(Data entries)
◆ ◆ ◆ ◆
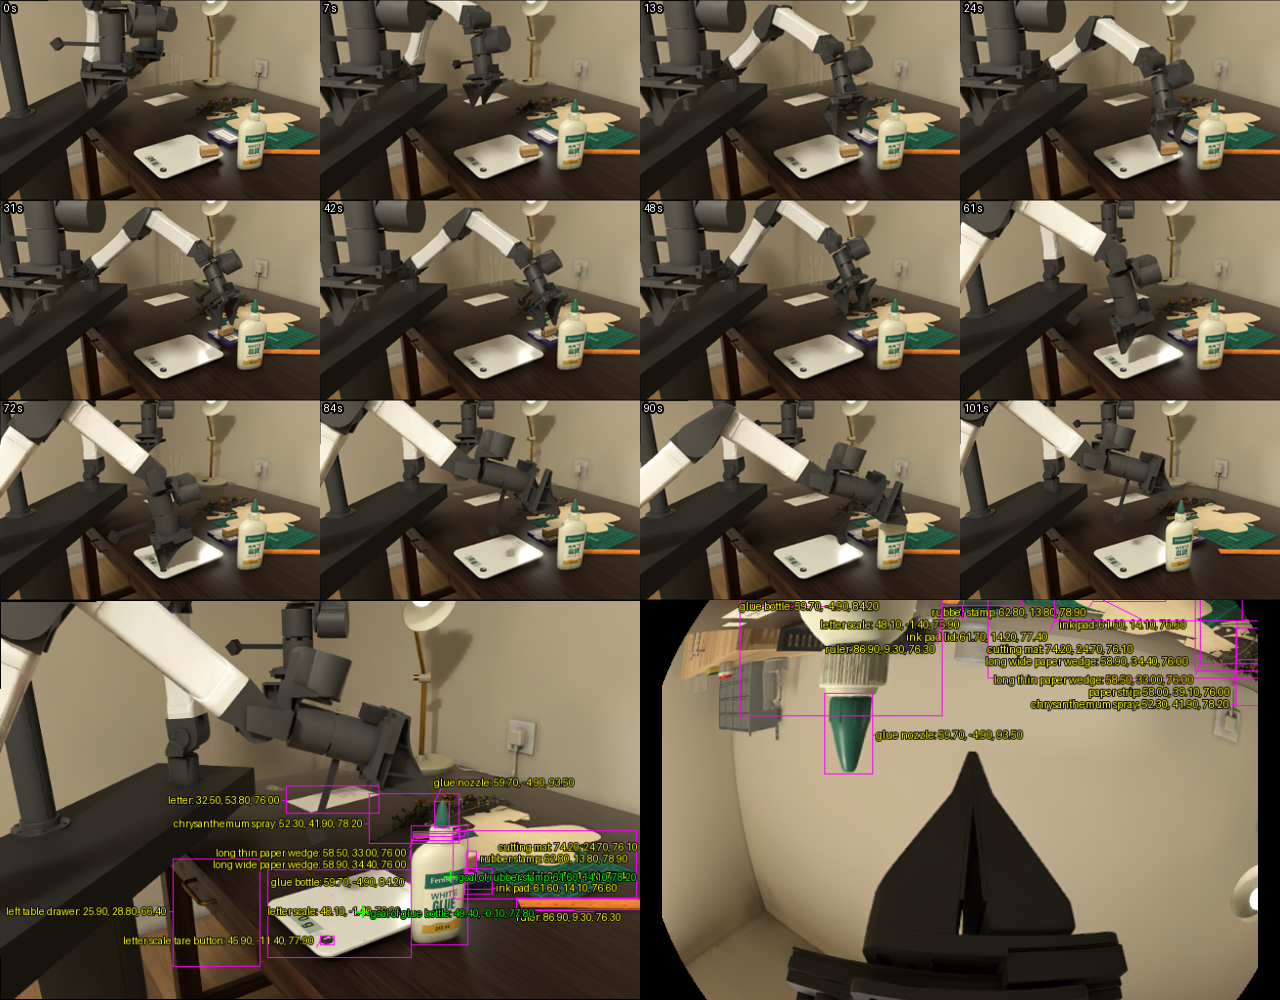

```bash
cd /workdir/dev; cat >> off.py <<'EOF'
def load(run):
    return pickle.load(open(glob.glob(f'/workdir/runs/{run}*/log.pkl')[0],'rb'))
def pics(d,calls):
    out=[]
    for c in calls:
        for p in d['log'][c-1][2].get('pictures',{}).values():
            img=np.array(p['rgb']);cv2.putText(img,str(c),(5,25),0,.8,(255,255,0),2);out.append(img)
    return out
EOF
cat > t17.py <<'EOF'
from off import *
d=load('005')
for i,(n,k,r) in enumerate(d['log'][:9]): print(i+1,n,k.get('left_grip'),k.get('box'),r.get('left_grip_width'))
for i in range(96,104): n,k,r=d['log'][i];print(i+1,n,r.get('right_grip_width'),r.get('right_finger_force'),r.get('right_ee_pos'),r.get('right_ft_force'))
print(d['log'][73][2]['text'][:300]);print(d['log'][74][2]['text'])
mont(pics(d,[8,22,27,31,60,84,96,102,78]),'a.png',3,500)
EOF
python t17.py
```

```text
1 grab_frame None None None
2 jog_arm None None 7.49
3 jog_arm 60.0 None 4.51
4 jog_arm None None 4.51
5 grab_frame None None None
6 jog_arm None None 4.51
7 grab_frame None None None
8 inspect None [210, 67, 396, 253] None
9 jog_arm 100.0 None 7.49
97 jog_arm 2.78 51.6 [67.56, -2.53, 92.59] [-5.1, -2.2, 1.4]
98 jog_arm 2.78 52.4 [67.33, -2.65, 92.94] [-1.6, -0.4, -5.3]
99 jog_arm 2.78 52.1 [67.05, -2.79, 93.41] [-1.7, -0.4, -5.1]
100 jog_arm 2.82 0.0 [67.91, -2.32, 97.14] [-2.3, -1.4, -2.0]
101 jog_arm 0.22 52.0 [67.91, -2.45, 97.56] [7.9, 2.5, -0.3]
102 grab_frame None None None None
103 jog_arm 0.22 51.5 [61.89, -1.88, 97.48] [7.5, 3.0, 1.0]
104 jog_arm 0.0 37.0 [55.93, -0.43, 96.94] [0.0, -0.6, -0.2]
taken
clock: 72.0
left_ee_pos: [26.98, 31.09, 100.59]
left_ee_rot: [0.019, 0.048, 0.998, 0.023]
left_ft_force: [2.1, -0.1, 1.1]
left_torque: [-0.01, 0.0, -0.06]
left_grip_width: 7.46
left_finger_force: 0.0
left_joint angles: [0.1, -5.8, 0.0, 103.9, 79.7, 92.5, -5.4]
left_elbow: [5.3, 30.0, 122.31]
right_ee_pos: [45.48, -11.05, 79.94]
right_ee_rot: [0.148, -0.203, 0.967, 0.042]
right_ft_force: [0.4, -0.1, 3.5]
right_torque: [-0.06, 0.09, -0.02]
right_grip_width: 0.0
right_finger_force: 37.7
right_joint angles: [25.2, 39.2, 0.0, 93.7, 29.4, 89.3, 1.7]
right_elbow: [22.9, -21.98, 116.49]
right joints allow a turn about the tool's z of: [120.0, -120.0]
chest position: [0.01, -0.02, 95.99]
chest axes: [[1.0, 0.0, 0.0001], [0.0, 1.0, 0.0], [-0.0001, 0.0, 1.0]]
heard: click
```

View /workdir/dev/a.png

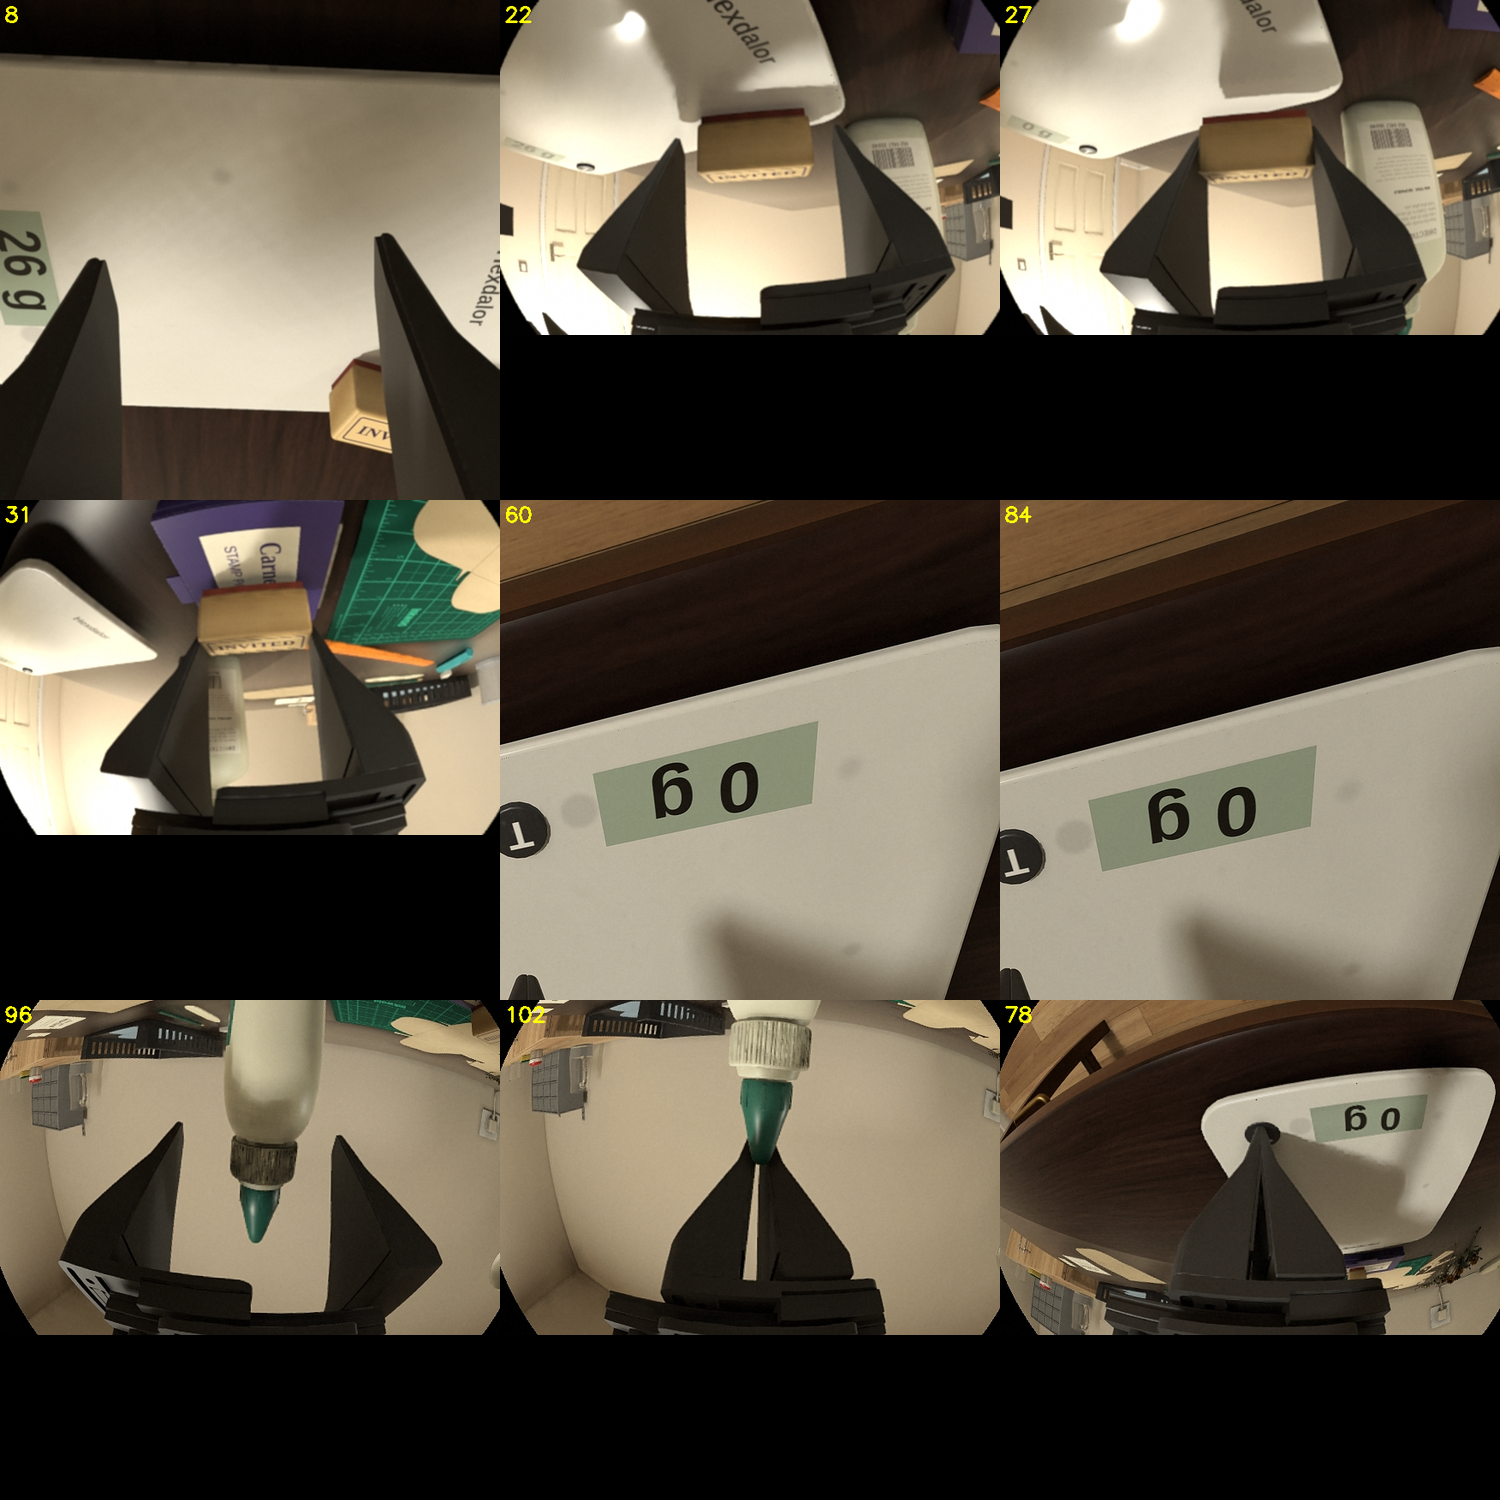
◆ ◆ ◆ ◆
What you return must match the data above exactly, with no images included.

```bash
cd /workdir/dev; cat >> off.py <<'EOF'
def load(run):
    return pickle.load(open(glob.glob(f'/workdir/runs/{run}*/log.pkl')[0],'rb'))
def pics(d,calls):
    out=[]
    for c in calls:
        for p in d['log'][c-1][2].get('pictures',{}).values():
            img=np.array(p['rgb']);cv2.putText(img,str(c),(5,25),0,.8,(255,255,0),2);out.append(img)
    return out
EOF
cat > t17.py <<'EOF'
from off import *
d=load('005')
for i,(n,k,r) in enumerate(d['log'][:9]): print(i+1,n,k.get('left_grip'),k.get('box'),r.get('left_grip_width'))
for i in range(96,104): n,k,r=d['log'][i];print(i+1,n,r.get('right_grip_width'),r.get('right_finger_force'),r.get('right_ee_pos'),r.get('right_ft_force'))
print(d['log'][73][2]['text'][:300]);print(d['log'][74][2]['text'])
mont(pics(d,[8,22,27,31,60,84,96,102,78]),'a.png',3,500)
EOF
python t17.py
```

```text
1 grab_frame None None None
2 jog_arm None None 7.49
3 jog_arm 60.0 None 4.51
4 jog_arm None None 4.51
5 grab_frame None None None
6 jog_arm None None 4.51
7 grab_frame None None None
8 inspect None [210, 67, 396, 253] None
9 jog_arm 100.0 None 7.49
97 jog_arm 2.78 51.6 [67.56, -2.53, 92.59] [-5.1, -2.2, 1.4]
98 jog_arm 2.78 52.4 [67.33, -2.65, 92.94] [-1.6, -0.4, -5.3]
99 jog_arm 2.78 52.1 [67.05, -2.79, 93.41] [-1.7, -0.4, -5.1]
100 jog_arm 2.82 0.0 [67.91, -2.32, 97.14] [-2.3, -1.4, -2.0]
101 jog_arm 0.22 52.0 [67.91, -2.45, 97.56] [7.9, 2.5, -0.3]
102 grab_frame None None None None
103 jog_arm 0.22 51.5 [61.89, -1.88, 97.48] [7.5, 3.0, 1.0]
104 jog_arm 0.0 37.0 [55.93, -0.43, 96.94] [0.0, -0.6, -0.2]
taken
clock: 72.0
left_ee_pos: [26.98, 31.09, 100.59]
left_ee_rot: [0.019, 0.048, 0.998, 0.023]
left_ft_force: [2.1, -0.1, 1.1]
left_torque: [-0.01, 0.0, -0.06]
left_grip_width: 7.46
left_finger_force: 0.0
left_joint angles: [0.1, -5.8, 0.0, 103.9, 79.7, 92.5, -5.4]
left_elbow: [5.3, 30.0, 122.31]
right_ee_pos: [45.48, -11.05, 79.94]
right_ee_rot: [0.148, -0.203, 0.967, 0.042]
right_ft_force: [0.4, -0.1, 3.5]
right_torque: [-0.06, 0.09, -0.02]
right_grip_width: 0.0
right_finger_force: 37.7
right_joint angles: [25.2, 39.2, 0.0, 93.7, 29.4, 89.3, 1.7]
right_elbow: [22.9, -21.98, 116.49]
right joints allow a turn about the tool's z of: [120.0, -120.0]
chest position: [0.01, -0.02, 95.99]
chest axes: [[1.0, 0.0, 0.0001], [0.0, 1.0, 0.0], [-0.0001, 0.0, 1.0]]
heard: click
```

View /workdir/dev/a.png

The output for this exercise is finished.